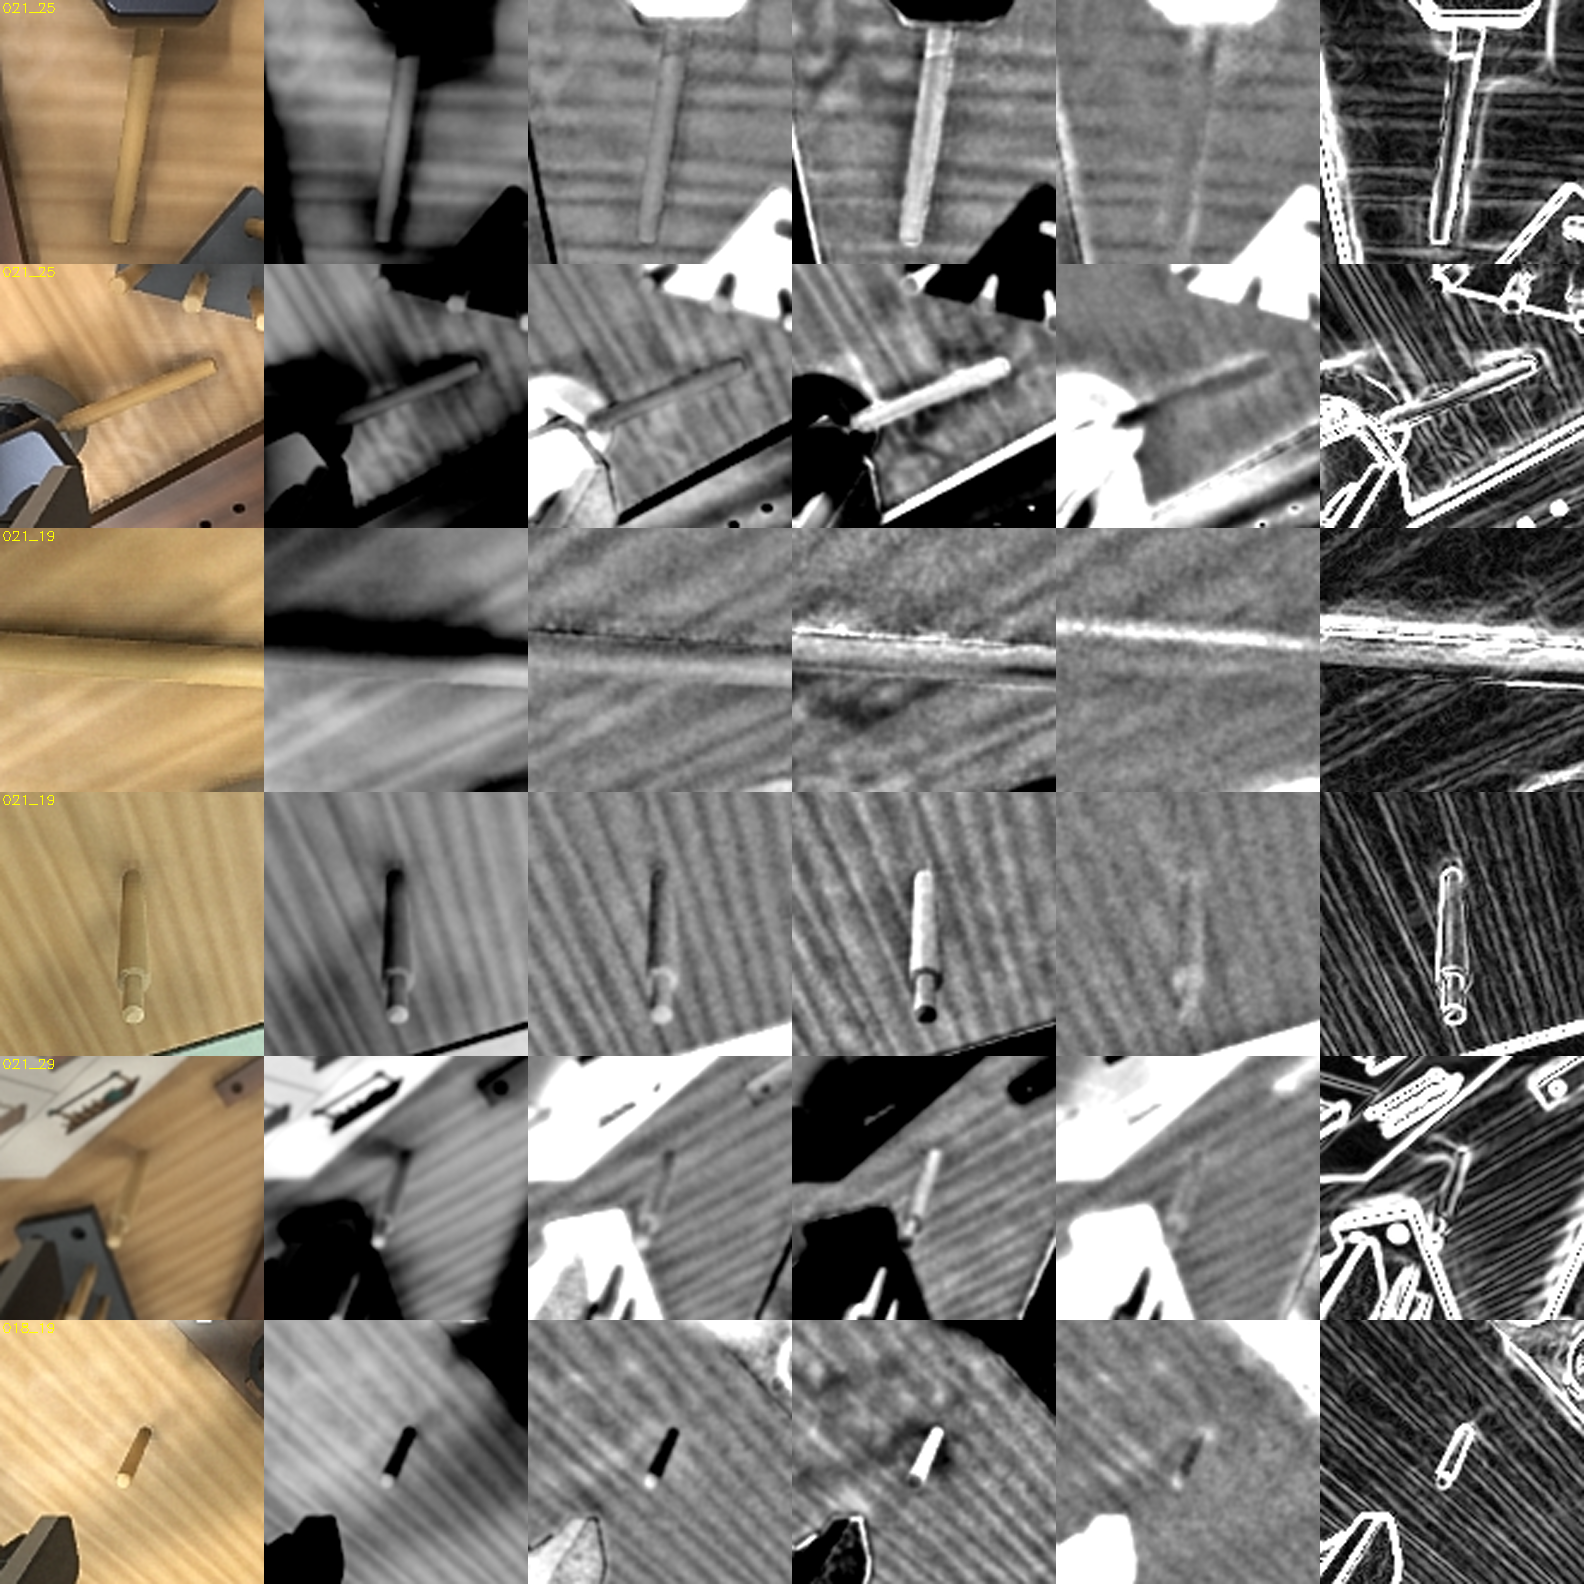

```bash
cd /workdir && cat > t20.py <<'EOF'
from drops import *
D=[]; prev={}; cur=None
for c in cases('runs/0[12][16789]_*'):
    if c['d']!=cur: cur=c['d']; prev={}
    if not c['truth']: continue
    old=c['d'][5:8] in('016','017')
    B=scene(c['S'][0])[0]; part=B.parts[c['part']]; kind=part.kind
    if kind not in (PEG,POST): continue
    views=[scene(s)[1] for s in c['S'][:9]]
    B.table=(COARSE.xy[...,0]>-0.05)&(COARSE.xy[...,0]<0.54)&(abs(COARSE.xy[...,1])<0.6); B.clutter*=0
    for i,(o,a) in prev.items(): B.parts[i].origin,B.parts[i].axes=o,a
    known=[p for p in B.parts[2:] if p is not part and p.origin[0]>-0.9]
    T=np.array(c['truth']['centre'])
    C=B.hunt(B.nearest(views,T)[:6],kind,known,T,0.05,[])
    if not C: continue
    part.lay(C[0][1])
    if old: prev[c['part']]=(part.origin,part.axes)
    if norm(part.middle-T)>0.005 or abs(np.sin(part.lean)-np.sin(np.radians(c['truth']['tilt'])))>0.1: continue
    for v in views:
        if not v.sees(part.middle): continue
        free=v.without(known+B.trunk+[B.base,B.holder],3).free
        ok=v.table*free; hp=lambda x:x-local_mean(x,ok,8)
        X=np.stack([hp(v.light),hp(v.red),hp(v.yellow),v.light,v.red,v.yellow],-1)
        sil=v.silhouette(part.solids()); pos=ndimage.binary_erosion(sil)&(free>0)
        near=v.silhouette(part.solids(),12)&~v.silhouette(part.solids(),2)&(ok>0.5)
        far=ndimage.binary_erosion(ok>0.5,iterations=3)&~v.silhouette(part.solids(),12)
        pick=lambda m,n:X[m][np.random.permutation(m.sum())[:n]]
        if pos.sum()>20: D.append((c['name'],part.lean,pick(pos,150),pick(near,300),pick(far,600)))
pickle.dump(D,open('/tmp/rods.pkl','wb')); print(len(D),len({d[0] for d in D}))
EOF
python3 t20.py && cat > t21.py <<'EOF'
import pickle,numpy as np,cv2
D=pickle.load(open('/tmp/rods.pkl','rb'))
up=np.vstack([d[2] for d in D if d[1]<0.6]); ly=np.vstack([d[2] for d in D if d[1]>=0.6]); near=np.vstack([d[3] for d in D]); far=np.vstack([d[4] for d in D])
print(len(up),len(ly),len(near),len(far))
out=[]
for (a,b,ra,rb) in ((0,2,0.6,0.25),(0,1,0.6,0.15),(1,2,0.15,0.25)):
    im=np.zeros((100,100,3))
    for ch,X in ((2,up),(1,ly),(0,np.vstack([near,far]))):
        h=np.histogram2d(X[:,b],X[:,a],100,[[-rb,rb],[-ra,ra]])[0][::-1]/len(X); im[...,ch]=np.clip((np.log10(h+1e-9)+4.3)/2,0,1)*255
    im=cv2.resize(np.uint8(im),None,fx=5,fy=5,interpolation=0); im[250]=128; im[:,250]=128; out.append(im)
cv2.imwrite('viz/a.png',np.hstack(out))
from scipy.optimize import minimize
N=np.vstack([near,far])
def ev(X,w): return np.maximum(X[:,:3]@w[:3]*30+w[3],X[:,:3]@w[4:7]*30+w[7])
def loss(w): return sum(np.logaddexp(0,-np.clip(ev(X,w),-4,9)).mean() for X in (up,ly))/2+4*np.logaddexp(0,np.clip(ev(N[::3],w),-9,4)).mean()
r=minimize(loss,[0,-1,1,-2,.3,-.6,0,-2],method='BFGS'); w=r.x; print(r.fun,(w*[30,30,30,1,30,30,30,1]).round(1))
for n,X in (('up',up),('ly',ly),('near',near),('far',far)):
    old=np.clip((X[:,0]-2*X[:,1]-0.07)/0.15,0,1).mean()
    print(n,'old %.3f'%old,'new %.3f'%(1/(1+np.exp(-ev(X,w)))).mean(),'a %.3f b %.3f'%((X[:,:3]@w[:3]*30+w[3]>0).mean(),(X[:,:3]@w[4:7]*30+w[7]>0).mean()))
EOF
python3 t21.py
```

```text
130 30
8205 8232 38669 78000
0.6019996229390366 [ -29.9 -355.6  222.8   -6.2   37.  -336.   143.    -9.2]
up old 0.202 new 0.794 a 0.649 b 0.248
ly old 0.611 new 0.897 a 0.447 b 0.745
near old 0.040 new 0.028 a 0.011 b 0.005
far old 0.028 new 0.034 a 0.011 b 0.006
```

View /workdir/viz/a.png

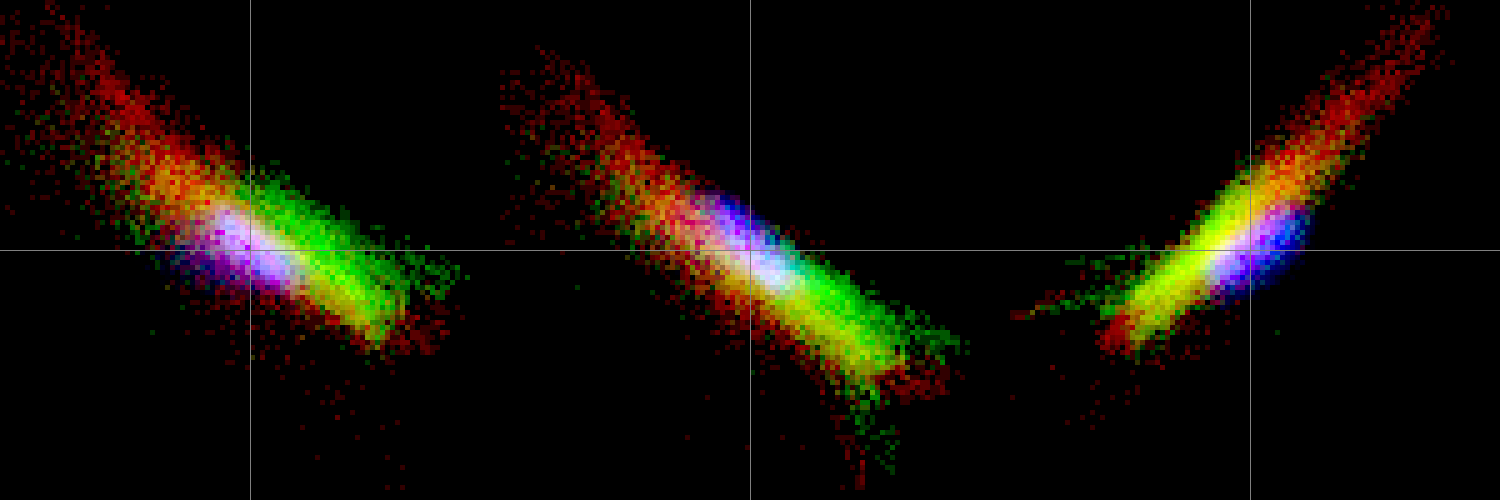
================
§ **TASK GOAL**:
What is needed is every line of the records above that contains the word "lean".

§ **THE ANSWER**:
    if norm(part.middle-T)>0.005 or abs(np.sin(part.lean)-np.sin(np.radians(c['truth']['tilt'])))>0.1: continue
        if pos.sum()>20: D.append((c['name'],part.lean,pick(pos,150),pick(near,300),pick(far,600)))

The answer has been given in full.